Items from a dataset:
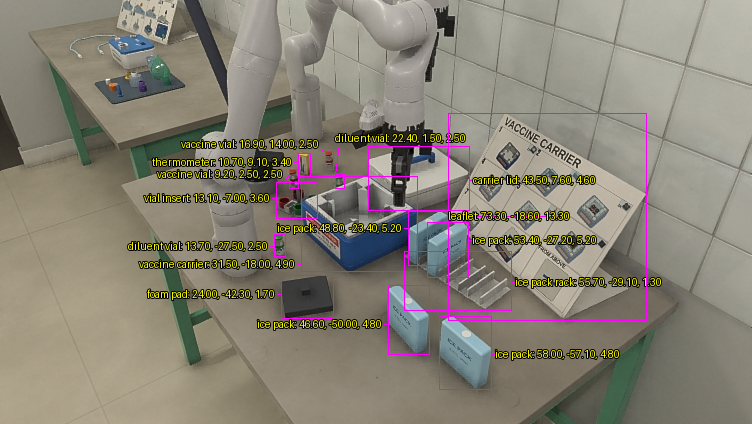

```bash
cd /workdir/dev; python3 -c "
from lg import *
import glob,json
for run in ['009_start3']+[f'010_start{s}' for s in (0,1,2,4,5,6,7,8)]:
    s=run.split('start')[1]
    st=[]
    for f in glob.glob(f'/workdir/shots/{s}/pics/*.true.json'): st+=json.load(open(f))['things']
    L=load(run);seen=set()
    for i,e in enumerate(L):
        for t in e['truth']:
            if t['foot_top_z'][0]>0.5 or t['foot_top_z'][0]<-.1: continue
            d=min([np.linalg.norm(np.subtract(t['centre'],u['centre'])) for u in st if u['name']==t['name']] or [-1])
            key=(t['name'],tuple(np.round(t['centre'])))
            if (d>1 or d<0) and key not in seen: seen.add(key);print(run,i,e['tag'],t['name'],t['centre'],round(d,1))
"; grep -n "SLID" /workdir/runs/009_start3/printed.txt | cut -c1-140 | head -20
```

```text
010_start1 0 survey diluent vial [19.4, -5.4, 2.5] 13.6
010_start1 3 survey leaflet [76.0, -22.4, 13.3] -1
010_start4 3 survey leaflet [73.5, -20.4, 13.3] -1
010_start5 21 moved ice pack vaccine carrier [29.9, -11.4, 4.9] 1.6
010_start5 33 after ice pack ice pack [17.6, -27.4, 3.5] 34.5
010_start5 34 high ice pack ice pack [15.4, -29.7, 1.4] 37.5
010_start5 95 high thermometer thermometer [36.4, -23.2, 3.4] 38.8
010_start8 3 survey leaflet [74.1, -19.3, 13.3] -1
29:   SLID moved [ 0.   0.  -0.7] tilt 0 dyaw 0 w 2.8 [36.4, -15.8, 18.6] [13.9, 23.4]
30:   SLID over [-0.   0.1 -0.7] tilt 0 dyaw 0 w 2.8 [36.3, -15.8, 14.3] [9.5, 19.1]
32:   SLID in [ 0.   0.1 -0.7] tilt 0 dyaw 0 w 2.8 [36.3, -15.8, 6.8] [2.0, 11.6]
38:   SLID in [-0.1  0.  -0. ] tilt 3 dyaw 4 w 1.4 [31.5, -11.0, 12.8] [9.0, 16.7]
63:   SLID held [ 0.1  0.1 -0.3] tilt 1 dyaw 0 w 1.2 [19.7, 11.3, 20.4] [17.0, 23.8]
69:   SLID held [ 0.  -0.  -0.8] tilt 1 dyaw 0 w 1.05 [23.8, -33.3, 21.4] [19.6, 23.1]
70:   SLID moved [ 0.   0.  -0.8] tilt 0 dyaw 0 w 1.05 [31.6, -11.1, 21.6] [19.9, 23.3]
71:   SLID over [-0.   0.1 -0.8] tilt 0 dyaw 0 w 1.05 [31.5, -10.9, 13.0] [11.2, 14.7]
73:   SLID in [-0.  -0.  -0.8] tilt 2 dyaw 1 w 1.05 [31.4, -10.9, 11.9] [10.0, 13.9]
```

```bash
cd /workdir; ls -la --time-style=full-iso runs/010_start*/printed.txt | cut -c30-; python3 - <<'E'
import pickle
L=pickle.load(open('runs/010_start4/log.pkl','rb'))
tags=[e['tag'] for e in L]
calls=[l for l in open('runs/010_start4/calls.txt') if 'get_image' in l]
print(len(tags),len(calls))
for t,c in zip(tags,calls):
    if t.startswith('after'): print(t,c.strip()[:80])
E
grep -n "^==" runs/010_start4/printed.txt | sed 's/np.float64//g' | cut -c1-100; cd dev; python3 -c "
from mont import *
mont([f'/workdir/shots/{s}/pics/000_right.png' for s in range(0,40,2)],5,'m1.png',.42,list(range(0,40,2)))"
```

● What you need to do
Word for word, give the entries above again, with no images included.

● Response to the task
```bash
cd /workdir/dev; python3 -c "
from lg import *
import glob,json
for run in ['009_start3']+[f'010_start{s}' for s in (0,1,2,4,5,6,7,8)]:
    s=run.split('start')[1]
    st=[]
    for f in glob.glob(f'/workdir/shots/{s}/pics/*.true.json'): st+=json.load(open(f))['things']
    L=load(run);seen=set()
    for i,e in enumerate(L):
        for t in e['truth']:
            if t['foot_top_z'][0]>0.5 or t['foot_top_z'][0]<-.1: continue
            d=min([np.linalg.norm(np.subtract(t['centre'],u['centre'])) for u in st if u['name']==t['name']] or [-1])
            key=(t['name'],tuple(np.round(t['centre'])))
            if (d>1 or d<0) and key not in seen: seen.add(key);print(run,i,e['tag'],t['name'],t['centre'],round(d,1))
"; grep -n "SLID" /workdir/runs/009_start3/printed.txt | cut -c1-140 | head -20
```

```text
010_start1 0 survey diluent vial [19.4, -5.4, 2.5] 13.6
010_start1 3 survey leaflet [76.0, -22.4, 13.3] -1
010_start4 3 survey leaflet [73.5, -20.4, 13.3] -1
010_start5 21 moved ice pack vaccine carrier [29.9, -11.4, 4.9] 1.6
010_start5 33 after ice pack ice pack [17.6, -27.4, 3.5] 34.5
010_start5 34 high ice pack ice pack [15.4, -29.7, 1.4] 37.5
010_start5 95 high thermometer thermometer [36.4, -23.2, 3.4] 38.8
010_start8 3 survey leaflet [74.1, -19.3, 13.3] -1
29:   SLID moved [ 0.   0.  -0.7] tilt 0 dyaw 0 w 2.8 [36.4, -15.8, 18.6] [13.9, 23.4]
30:   SLID over [-0.   0.1 -0.7] tilt 0 dyaw 0 w 2.8 [36.3, -15.8, 14.3] [9.5, 19.1]
32:   SLID in [ 0.   0.1 -0.7] tilt 0 dyaw 0 w 2.8 [36.3, -15.8, 6.8] [2.0, 11.6]
38:   SLID in [-0.1  0.  -0. ] tilt 3 dyaw 4 w 1.4 [31.5, -11.0, 12.8] [9.0, 16.7]
63:   SLID held [ 0.1  0.1 -0.3] tilt 1 dyaw 0 w 1.2 [19.7, 11.3, 20.4] [17.0, 23.8]
69:   SLID held [ 0.  -0.  -0.8] tilt 1 dyaw 0 w 1.05 [23.8, -33.3, 21.4] [19.6, 23.1]
70:   SLID moved [ 0.   0.  -0.8] tilt 0 dyaw 0 w 1.05 [31.6, -11.1, 21.6] [19.9, 23.3]
71:   SLID over [-0.   0.1 -0.8] tilt 0 dyaw 0 w 1.05 [31.5, -10.9, 13.0] [11.2, 14.7]
73:   SLID in [-0.  -0.  -0.8] tilt 2 dyaw 1 w 1.05 [31.4, -10.9, 11.9] [10.0, 13.9]
```

```bash
cd /workdir; ls -la --time-style=full-iso runs/010_start*/printed.txt | cut -c30-; python3 - <<'E'
import pickle
L=pickle.load(open('runs/010_start4/log.pkl','rb'))
tags=[e['tag'] for e in L]
calls=[l for l in open('runs/010_start4/calls.txt') if 'get_image' in l]
print(len(tags),len(calls))
for t,c in zip(tags,calls):
    if t.startswith('after'): print(t,c.strip()[:80])
E
grep -n "^==" runs/010_start4/printed.txt | sed 's/np.float64//g' | cut -c1-100; cd dev; python3 -c "
from mont import *
mont([f'/workdir/shots/{s}/pics/000_right.png' for s in range(0,40,2)],5,'m1.png',.42,list(range(0,40,2)))"
```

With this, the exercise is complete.